The second problem was the unexplainable outages. As we touched code at every sprint, we asked ourselves how we instrument observability from the beginning. This means we needed a maniacal focus not on just if it worked, but how we’d see success at a glance to identify issues. Is our client front end overloading our notification service? During an outage we’d need a myriad of experts on a call with specific knowledge to answer this. Now we can look at a few tiles in our service map (see below) and also see synthetic test health. This combination of infrastructure health/application health and synthetic business transactions with thresholds help give us the full picture.
Solving these two major problems yielded huge quality improvements. Customers didn’t have to wait 13 seconds anymore to create users! Now it only takes 1 second to create a user. Our MTTR also significantly improved and L2 was able to identify and resolve a wider array of issues without engaging engineering. Our product-centric approach allowed us to be agile in our planning process so that we can reduce technical debt with every sprint. We also made sure that technical debt was a priority in each planning cycle.
Models on Managing Technical Debt
In order to avert a crisis, or worse — a disaster — engineering leaders need to engage with product managers and raise concerns in a business context so that impact can be clear. Normally, technical debt floats in the pile of development demand with no particular structure and that is assuming the team even knows to file it. More often than not it isn’t even identified, just vague hunches by senior staff on what should be done. There are two common approaches to solving technical debt: massaging capacity and tinkering with priority.
Approach 1: Capacity
Let’s bring on an army of engineers/contractors and slay the backlog as well as the technical debt. While many great books have been written about this, it seldom ends well. Technical debt often is a slog when neglected for too long, slowing ramp time for new devs and the ever present demand for new features often saps energy behind these endeavors. Assuming by some miracle it was successful, without the proper mindset in place, the environment merely atrophies after several years.
Approach 2: Prioritize
This is the most realistic and go-to way for leaders and engineers, but it’s invoked due to a crisis. Whether it’s a compromised application to pay security debt or customers unhappy with order processing taking too long, the approach to reduction is the same. The next hurdle is engineering as their knee jerk response is to rip the application apart and not devise a plan to incrementally walk their way into paying down debt. Regardless, the outcome often isn’t durable and as time goes on focus erodes.

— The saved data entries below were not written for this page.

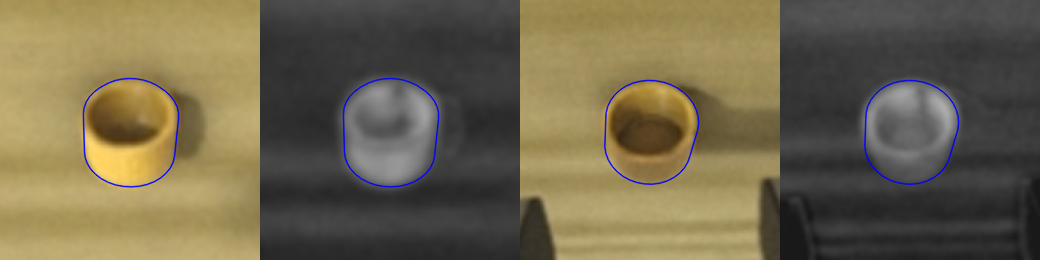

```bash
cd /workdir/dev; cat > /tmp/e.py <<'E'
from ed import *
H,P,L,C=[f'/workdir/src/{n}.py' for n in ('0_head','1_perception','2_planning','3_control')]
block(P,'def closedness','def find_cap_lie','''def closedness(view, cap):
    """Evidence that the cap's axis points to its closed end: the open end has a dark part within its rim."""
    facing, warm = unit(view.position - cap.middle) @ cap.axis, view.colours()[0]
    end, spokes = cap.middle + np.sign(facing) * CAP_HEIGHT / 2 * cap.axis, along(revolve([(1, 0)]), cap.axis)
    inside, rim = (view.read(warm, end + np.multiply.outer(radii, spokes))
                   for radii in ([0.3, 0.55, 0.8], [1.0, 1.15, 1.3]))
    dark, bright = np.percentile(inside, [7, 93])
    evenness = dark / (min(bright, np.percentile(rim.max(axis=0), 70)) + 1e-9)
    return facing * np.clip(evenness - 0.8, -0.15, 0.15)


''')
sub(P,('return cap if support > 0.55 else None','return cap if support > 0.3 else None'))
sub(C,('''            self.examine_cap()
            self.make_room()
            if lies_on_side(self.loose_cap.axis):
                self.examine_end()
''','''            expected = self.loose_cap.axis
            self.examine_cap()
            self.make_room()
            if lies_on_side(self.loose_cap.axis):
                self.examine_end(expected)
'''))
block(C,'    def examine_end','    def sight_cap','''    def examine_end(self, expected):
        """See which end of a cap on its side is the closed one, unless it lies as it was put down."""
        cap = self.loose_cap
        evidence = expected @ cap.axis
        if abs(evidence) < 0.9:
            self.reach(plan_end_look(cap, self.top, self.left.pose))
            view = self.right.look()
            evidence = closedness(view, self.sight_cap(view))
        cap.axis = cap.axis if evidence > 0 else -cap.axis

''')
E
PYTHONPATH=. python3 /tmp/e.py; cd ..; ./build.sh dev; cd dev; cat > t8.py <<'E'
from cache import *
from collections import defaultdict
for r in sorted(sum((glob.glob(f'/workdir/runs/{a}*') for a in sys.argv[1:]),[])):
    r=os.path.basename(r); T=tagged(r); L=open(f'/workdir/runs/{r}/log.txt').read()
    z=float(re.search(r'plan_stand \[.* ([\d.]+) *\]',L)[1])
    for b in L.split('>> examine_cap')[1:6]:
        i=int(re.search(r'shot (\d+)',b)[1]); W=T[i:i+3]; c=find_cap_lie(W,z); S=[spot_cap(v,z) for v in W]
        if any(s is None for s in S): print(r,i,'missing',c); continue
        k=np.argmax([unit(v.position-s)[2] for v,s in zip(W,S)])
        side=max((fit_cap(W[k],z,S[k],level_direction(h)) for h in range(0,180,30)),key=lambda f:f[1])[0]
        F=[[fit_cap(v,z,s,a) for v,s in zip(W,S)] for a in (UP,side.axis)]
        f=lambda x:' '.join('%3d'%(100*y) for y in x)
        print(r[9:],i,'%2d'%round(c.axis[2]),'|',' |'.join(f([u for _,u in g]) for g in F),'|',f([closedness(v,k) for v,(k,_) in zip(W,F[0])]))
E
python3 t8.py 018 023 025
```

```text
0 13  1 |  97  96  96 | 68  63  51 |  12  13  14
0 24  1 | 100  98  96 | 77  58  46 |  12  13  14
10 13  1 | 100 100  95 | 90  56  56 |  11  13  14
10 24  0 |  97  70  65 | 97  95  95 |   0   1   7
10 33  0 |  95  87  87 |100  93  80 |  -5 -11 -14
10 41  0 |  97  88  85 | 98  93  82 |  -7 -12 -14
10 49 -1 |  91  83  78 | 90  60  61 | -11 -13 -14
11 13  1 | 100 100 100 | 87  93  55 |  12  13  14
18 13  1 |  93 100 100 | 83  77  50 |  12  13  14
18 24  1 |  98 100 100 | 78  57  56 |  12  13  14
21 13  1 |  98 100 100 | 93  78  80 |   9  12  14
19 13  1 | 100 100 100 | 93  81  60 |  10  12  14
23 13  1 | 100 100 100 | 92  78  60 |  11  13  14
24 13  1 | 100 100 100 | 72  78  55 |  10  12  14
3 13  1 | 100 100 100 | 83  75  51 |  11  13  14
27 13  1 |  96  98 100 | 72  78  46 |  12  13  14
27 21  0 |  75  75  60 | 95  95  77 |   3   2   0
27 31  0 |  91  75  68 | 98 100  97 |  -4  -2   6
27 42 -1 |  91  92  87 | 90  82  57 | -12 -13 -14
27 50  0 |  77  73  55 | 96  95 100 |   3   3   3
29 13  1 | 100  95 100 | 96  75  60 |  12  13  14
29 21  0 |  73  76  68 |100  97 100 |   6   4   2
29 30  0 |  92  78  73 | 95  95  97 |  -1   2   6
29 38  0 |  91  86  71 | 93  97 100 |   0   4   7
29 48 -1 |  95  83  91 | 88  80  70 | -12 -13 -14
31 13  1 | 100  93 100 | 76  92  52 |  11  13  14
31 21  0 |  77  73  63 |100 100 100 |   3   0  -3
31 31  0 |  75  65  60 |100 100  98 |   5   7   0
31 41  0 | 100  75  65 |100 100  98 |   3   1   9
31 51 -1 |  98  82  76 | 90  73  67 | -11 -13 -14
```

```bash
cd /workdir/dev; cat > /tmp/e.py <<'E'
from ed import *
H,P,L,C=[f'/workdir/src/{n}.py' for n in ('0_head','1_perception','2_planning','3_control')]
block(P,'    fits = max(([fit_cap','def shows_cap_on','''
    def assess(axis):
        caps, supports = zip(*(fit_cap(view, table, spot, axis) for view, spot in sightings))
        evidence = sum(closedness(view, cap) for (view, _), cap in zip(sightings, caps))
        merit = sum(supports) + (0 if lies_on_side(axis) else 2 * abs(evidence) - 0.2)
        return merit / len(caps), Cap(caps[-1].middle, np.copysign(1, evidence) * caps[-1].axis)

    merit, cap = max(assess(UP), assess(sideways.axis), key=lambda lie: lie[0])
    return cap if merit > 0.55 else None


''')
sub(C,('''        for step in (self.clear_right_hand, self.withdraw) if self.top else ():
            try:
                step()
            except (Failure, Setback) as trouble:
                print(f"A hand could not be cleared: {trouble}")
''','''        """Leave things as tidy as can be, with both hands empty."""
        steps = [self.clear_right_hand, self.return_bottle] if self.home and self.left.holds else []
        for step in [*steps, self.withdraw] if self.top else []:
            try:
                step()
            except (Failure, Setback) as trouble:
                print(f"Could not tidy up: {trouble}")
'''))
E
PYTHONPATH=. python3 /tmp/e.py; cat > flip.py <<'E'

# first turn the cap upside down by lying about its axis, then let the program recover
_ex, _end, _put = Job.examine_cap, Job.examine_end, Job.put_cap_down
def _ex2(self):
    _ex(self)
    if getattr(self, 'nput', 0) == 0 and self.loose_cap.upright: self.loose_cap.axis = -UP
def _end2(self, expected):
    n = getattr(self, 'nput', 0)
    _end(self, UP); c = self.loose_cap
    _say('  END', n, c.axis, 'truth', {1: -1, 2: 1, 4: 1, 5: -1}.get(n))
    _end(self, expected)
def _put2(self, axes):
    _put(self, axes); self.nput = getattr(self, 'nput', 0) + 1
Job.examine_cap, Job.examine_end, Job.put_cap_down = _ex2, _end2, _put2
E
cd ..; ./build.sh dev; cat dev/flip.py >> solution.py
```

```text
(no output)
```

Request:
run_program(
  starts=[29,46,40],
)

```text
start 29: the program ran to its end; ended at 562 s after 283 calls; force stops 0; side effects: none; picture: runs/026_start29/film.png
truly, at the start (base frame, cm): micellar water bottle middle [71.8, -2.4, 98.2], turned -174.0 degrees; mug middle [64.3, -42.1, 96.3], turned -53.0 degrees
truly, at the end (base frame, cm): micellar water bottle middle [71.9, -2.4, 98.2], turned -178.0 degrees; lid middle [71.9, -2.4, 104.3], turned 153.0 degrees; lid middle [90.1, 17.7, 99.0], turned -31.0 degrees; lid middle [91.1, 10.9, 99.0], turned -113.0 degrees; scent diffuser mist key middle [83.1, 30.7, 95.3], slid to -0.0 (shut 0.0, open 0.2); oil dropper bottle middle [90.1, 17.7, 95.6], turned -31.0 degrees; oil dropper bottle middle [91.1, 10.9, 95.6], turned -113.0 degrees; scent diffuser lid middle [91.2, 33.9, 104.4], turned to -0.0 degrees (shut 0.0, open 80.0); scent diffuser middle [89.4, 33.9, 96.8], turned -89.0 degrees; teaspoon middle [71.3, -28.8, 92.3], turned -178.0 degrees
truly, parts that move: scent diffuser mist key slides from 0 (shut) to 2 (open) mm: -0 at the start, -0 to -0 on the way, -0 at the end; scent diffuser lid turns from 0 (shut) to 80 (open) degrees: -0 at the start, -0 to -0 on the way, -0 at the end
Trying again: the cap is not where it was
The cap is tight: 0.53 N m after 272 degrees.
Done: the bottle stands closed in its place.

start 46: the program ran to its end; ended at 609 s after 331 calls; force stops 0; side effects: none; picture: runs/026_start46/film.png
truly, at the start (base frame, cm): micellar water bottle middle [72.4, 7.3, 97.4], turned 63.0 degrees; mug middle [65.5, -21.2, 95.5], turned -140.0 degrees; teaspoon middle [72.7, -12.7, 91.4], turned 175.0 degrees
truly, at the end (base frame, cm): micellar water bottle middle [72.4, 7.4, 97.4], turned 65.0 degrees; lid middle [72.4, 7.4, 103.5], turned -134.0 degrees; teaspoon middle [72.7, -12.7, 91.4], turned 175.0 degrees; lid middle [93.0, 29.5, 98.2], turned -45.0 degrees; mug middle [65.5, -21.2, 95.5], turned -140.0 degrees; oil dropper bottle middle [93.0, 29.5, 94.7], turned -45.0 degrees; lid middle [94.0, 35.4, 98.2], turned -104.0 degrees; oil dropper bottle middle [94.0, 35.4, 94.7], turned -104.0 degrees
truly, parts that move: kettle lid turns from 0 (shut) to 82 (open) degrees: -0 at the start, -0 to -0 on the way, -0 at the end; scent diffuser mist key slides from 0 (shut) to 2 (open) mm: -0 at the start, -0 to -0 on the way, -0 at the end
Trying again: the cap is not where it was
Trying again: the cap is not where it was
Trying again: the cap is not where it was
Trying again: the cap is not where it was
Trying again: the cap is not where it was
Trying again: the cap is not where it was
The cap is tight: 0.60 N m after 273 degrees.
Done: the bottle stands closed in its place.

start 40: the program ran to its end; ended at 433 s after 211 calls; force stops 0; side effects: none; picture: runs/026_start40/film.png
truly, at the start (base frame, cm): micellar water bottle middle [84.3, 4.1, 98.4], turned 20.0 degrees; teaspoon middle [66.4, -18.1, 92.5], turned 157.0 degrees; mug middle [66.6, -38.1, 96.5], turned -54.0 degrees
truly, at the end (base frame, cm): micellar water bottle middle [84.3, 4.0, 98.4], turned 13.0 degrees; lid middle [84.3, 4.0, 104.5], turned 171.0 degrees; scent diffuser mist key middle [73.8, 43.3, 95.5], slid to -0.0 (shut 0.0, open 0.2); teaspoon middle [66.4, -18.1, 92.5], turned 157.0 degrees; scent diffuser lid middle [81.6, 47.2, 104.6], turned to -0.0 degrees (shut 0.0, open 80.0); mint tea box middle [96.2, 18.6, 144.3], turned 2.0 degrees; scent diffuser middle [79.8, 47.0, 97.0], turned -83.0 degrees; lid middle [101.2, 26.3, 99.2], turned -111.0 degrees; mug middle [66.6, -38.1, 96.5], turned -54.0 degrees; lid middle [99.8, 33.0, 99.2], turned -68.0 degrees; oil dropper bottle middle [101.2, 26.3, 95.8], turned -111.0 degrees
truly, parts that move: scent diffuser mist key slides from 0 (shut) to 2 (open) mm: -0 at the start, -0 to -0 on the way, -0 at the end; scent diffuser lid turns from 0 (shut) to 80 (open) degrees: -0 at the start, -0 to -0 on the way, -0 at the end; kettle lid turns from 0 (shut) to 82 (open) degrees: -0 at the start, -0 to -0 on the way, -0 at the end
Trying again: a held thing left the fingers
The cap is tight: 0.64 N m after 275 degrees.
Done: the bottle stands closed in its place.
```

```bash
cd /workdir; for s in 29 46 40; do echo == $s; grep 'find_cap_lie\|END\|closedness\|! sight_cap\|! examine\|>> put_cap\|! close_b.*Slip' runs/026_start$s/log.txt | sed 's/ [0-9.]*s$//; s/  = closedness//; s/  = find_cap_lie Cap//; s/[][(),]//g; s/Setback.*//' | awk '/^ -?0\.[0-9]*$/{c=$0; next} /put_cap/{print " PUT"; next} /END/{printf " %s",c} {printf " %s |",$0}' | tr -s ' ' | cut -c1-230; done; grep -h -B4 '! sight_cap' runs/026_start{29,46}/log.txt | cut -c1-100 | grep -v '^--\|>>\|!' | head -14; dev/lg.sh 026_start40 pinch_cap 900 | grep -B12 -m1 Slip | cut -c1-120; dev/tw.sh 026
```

It’s Like Paying Your Taxes
The truth is you will always have some technical debt. While the approaches discussed above do help, they are typically reactive to a crisis at hand. To minimize your technical debt, it’s best to think of it like a “tax” that you continually must pay. Ask for a new feature, you pay a technical debt tax. Fixing a bug, you pay a technical debt tax. This mindset combined with a product-centric organization that’s driven by customer-centric KPIs help ensure that your engineering investment will optimize your technical stack.
In our case reducing technical debt on the Customer Service Portal dramatically improved our customer experience and raised the bar to meet our TSIA certification requirements. And the result: customer satisfaction and award!